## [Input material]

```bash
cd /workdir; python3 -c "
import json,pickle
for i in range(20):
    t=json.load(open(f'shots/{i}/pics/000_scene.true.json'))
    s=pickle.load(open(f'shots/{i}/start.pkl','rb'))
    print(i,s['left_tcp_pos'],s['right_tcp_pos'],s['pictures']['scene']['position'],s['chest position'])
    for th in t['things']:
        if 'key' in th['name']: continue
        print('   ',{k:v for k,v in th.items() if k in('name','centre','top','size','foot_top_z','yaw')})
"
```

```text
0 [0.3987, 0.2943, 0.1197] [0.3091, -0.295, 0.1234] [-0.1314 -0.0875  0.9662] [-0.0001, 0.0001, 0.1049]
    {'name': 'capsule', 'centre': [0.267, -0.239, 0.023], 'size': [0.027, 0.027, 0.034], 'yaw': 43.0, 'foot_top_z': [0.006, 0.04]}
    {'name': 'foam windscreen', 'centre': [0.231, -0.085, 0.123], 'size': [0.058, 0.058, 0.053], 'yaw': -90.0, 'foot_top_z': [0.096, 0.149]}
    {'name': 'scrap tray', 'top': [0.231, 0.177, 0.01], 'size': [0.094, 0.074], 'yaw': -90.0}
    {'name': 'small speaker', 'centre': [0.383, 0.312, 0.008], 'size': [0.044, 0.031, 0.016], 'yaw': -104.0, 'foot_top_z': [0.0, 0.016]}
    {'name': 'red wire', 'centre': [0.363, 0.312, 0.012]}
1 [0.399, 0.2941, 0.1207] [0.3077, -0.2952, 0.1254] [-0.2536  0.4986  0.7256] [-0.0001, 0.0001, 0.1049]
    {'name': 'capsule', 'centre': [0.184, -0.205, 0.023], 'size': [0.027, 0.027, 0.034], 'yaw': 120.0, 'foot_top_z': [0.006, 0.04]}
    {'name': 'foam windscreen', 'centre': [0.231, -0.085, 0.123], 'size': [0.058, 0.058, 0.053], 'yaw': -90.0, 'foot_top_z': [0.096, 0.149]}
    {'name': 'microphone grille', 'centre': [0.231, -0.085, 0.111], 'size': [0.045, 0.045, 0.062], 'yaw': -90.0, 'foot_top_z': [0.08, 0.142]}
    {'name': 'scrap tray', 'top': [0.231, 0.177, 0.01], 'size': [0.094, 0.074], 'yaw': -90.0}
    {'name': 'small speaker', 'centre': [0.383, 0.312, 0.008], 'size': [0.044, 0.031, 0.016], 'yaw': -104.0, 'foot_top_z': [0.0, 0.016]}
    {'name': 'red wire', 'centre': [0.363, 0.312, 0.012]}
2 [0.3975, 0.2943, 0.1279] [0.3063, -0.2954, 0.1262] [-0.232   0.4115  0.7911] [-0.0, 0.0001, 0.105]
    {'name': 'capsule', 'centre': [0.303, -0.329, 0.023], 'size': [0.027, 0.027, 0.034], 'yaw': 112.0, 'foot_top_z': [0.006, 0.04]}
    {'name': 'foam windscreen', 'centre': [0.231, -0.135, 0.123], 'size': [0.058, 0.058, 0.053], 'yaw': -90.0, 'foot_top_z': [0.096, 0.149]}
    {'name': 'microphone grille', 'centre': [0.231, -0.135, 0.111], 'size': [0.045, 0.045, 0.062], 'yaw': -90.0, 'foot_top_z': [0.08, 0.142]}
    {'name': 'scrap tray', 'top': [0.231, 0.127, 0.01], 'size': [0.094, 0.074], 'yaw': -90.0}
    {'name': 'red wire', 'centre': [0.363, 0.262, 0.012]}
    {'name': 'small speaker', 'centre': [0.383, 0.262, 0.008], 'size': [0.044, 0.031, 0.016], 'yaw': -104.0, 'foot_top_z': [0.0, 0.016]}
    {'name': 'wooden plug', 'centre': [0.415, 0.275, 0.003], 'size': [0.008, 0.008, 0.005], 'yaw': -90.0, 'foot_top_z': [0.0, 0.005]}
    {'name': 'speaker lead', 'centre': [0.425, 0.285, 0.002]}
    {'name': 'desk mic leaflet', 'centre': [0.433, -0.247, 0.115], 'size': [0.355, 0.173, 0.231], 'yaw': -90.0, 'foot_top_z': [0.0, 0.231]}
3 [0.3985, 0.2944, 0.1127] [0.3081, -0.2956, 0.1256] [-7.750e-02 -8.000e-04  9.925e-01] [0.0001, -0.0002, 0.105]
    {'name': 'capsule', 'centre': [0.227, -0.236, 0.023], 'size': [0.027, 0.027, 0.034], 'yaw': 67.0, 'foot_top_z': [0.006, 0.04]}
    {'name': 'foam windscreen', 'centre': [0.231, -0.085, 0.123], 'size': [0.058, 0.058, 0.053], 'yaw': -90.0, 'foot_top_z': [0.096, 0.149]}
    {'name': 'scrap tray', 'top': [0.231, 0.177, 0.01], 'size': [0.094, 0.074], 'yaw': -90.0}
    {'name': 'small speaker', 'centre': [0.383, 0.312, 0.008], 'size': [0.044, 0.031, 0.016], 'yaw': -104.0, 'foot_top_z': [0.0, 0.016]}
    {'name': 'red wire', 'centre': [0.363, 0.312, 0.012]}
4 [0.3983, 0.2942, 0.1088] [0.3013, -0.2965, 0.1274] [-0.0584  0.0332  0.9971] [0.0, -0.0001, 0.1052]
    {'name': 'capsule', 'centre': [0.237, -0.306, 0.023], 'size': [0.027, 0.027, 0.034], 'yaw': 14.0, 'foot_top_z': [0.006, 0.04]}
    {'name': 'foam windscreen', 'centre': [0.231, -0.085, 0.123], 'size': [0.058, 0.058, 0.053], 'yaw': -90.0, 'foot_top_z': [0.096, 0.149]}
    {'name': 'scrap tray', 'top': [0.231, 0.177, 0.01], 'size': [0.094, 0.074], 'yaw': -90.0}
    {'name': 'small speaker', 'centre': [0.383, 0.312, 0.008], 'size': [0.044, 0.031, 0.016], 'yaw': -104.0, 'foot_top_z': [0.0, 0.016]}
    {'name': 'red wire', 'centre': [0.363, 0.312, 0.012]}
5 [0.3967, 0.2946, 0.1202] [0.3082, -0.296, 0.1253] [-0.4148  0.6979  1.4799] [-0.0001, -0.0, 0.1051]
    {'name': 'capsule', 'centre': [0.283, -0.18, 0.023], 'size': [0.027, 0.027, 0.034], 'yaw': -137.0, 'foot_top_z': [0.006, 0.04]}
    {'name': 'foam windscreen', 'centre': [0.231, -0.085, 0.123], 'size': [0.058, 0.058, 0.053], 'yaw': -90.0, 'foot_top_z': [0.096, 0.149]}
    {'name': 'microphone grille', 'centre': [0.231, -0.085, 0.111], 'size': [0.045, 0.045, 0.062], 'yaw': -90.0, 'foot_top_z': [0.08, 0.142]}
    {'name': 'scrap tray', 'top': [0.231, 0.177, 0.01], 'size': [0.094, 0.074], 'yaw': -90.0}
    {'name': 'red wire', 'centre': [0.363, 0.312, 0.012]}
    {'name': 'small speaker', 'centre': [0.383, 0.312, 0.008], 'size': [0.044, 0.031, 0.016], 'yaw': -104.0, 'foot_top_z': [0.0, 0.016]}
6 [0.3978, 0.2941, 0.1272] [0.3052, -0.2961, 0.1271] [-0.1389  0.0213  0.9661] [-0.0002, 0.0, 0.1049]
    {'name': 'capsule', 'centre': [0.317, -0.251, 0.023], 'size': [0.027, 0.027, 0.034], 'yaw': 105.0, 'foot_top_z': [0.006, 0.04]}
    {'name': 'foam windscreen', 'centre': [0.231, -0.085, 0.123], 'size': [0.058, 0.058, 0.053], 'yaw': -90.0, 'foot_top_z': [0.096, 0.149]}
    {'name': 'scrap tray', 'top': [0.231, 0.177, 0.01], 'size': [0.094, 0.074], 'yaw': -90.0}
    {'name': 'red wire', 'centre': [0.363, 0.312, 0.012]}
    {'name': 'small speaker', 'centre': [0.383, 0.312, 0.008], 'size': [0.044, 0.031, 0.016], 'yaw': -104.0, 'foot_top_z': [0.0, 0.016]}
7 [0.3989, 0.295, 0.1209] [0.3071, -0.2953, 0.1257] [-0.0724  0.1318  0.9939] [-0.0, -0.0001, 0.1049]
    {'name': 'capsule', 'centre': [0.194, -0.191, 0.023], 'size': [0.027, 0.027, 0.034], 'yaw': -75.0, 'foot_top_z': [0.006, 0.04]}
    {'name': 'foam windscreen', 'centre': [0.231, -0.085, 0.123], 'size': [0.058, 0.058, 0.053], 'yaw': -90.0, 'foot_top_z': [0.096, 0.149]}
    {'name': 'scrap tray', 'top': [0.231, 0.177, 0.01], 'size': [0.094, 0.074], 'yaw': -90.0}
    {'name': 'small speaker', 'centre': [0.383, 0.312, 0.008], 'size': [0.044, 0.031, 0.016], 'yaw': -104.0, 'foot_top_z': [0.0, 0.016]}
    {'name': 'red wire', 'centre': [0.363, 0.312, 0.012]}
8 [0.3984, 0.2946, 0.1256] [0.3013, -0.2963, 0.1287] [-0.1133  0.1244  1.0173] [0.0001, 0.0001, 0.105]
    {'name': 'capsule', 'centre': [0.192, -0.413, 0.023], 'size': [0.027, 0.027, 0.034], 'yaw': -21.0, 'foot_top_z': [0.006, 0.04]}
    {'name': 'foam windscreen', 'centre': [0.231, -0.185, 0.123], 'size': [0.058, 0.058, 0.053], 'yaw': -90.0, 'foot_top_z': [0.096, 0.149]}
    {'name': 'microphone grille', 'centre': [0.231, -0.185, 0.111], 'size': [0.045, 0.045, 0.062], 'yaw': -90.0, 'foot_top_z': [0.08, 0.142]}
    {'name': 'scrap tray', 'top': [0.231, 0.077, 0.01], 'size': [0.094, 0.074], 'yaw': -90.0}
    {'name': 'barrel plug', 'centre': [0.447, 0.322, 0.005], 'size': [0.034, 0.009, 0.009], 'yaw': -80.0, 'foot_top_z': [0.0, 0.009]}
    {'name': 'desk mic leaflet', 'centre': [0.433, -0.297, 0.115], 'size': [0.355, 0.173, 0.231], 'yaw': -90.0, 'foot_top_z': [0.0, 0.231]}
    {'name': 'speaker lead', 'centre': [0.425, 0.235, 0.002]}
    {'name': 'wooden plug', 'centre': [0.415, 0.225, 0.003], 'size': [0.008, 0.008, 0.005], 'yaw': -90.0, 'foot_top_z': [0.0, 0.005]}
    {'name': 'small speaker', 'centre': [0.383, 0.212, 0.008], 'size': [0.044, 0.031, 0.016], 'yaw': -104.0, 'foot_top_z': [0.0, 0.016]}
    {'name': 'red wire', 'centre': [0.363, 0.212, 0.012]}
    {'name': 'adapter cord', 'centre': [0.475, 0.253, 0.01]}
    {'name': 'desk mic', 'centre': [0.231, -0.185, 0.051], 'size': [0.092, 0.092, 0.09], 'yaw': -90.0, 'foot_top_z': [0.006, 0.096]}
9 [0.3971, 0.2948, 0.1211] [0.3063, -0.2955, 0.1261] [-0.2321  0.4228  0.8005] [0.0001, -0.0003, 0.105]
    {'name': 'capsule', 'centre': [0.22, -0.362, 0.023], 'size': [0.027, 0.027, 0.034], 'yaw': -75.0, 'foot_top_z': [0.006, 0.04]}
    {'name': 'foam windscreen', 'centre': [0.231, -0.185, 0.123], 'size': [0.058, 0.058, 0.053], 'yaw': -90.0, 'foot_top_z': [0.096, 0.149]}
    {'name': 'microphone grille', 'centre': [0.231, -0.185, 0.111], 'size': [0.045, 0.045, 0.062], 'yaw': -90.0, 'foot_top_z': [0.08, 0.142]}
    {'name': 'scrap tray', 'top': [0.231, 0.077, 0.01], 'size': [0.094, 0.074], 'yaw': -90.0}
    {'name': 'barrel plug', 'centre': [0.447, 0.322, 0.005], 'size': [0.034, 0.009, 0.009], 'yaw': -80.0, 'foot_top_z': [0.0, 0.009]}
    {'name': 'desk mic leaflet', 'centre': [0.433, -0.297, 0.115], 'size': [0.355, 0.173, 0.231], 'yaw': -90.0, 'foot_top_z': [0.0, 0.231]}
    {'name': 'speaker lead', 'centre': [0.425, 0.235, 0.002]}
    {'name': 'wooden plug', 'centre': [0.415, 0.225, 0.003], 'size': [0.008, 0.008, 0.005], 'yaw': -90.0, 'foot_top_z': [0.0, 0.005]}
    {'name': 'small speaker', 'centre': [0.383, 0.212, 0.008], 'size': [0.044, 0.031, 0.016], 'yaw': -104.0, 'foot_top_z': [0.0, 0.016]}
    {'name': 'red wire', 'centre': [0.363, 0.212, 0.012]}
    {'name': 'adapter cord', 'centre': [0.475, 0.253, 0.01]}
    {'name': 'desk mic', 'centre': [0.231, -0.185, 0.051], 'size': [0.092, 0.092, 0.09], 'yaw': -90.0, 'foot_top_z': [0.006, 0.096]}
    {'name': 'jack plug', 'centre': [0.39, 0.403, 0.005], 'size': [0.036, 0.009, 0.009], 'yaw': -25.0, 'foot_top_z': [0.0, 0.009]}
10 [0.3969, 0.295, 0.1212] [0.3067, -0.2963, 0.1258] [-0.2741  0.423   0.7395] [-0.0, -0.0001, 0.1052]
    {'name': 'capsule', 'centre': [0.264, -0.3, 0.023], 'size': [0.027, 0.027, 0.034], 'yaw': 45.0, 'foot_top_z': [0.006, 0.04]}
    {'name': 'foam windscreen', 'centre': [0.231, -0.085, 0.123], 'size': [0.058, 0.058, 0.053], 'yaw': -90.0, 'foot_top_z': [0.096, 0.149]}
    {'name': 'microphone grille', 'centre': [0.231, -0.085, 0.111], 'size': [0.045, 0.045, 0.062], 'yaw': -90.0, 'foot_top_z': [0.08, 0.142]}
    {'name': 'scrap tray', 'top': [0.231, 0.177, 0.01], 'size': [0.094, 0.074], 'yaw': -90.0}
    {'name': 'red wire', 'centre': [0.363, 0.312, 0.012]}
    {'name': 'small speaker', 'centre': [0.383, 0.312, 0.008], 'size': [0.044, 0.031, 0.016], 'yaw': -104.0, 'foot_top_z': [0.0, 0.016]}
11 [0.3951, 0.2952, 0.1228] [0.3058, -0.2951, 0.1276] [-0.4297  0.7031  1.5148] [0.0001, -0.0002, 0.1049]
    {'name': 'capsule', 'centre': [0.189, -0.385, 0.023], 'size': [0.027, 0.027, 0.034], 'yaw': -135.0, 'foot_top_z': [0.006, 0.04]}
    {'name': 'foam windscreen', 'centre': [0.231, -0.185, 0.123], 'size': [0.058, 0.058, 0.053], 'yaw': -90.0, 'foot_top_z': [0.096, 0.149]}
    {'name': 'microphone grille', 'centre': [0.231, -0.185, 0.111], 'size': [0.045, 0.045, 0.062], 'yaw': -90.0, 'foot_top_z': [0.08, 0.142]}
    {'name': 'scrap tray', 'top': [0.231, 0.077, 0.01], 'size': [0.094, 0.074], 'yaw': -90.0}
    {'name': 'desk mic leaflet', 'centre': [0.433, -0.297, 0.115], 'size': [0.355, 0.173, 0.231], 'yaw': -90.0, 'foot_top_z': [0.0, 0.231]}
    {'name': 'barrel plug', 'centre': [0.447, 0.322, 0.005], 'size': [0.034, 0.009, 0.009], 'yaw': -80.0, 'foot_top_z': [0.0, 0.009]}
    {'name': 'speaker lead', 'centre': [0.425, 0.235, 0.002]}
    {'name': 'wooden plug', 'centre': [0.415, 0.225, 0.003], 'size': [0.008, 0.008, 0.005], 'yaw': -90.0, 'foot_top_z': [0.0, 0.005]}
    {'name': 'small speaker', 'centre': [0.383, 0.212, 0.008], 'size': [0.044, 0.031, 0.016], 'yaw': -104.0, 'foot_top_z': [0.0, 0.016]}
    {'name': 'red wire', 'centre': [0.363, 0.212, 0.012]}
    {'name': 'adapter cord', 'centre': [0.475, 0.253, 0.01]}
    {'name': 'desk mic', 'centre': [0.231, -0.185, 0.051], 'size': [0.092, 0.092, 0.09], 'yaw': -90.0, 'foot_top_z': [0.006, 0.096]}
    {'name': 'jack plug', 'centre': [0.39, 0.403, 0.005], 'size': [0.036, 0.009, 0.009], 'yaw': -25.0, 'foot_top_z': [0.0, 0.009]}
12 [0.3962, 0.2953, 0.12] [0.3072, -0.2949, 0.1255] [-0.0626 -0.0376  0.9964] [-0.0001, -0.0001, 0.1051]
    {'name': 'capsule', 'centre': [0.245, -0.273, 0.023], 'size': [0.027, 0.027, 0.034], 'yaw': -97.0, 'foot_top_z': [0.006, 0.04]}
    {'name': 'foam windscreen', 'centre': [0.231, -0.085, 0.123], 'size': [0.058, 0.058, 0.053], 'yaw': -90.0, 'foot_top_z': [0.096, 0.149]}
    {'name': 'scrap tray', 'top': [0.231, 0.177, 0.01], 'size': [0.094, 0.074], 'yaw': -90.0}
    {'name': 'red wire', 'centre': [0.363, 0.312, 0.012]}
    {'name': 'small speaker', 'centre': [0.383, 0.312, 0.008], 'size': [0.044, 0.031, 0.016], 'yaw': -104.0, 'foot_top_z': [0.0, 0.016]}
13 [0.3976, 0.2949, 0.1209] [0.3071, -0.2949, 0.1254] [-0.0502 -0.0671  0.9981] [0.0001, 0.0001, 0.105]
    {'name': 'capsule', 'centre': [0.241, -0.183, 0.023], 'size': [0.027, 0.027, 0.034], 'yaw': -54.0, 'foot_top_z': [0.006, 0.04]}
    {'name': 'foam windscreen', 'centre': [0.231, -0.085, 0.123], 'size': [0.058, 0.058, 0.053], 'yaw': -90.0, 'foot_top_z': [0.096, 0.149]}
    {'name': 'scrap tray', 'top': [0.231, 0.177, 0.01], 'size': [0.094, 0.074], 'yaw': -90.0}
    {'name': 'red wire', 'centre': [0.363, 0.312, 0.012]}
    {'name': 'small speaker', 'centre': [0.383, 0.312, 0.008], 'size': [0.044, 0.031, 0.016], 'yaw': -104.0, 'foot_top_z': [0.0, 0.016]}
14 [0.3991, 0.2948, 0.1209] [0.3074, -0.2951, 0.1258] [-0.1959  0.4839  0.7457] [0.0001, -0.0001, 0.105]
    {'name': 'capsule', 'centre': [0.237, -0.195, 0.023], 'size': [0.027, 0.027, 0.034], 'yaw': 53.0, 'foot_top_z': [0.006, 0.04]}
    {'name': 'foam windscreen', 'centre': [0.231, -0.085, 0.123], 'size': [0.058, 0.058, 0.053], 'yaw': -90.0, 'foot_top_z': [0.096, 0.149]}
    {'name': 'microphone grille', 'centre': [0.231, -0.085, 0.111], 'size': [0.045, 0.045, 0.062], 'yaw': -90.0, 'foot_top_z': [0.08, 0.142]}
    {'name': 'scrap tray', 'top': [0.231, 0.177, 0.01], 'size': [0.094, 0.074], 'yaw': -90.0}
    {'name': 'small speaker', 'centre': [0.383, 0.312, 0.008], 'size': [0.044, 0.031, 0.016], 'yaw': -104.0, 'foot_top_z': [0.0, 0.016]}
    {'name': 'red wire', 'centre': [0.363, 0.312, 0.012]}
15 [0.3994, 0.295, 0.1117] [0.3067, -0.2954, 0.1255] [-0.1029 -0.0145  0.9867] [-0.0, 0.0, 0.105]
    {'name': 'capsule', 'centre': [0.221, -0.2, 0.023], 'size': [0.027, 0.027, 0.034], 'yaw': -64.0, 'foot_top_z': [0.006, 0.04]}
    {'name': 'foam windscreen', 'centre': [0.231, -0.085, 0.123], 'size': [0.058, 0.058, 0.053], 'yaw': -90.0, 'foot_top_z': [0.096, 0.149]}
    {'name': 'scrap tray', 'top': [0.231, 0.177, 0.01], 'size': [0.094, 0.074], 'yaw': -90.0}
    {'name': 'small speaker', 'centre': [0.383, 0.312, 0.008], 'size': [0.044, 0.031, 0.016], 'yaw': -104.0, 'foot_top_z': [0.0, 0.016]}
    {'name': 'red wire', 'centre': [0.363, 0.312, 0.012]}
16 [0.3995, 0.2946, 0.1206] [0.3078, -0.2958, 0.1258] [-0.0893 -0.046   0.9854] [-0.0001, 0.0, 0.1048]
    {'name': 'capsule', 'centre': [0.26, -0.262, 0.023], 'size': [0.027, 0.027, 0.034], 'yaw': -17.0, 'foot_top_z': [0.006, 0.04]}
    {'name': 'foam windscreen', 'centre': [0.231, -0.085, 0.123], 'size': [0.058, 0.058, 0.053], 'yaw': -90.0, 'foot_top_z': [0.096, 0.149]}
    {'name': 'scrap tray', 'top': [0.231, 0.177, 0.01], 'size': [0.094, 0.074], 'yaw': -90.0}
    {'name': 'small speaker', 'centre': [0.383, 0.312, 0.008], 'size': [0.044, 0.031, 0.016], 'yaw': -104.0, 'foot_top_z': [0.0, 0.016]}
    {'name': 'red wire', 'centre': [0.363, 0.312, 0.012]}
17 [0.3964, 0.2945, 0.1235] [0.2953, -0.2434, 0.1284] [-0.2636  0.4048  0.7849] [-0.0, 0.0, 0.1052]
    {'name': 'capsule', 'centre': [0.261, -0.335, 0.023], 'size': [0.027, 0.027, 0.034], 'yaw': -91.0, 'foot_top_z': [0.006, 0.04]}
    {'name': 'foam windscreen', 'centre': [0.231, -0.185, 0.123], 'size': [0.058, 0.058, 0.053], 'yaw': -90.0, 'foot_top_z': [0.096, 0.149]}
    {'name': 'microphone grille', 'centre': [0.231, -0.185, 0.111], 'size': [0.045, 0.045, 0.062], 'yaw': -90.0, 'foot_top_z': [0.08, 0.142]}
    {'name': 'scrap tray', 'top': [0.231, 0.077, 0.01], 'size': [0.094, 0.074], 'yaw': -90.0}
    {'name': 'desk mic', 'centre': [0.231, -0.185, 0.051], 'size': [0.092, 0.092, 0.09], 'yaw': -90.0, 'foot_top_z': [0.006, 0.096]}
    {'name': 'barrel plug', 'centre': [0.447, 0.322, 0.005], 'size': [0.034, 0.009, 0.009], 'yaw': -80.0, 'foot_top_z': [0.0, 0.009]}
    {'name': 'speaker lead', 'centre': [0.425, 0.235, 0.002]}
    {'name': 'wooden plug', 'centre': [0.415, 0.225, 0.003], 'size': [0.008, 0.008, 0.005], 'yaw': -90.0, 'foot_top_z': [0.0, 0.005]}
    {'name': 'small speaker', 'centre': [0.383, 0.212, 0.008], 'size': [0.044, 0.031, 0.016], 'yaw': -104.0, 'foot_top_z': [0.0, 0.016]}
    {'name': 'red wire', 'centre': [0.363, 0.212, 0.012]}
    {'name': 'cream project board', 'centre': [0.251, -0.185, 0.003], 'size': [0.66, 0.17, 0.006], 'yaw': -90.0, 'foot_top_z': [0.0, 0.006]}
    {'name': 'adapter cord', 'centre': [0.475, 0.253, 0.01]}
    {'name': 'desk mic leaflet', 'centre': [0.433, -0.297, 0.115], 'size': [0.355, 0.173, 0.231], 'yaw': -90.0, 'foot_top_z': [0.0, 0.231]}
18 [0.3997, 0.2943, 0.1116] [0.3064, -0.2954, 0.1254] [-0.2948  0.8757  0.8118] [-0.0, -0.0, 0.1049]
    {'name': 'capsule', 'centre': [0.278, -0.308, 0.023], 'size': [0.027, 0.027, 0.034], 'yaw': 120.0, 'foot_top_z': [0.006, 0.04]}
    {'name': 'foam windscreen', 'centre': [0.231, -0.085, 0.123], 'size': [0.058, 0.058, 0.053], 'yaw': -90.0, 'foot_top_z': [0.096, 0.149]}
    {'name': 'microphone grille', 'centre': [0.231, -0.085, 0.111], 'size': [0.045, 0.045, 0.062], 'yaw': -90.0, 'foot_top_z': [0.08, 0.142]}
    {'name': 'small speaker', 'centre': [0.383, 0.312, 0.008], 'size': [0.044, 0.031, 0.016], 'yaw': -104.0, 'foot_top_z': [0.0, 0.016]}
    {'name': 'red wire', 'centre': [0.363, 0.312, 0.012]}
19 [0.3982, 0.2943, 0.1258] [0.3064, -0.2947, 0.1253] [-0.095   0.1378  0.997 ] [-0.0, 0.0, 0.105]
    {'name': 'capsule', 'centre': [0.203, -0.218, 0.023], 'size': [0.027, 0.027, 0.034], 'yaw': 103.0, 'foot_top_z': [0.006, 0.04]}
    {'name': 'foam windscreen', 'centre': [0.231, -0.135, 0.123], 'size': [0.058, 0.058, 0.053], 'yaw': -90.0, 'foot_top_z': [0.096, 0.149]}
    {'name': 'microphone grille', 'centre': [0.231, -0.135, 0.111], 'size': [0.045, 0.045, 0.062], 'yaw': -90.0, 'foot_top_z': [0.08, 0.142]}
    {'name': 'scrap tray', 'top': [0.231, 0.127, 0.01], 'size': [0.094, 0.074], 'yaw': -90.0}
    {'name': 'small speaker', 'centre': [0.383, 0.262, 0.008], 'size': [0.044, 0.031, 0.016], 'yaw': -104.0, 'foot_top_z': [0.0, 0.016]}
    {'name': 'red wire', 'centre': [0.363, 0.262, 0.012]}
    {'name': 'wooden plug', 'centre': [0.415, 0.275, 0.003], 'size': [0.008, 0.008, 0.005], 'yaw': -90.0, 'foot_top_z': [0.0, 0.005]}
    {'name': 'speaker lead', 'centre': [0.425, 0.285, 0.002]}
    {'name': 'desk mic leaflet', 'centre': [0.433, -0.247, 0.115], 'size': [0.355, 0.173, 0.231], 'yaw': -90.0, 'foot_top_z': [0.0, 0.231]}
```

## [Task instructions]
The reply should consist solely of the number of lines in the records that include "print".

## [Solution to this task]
2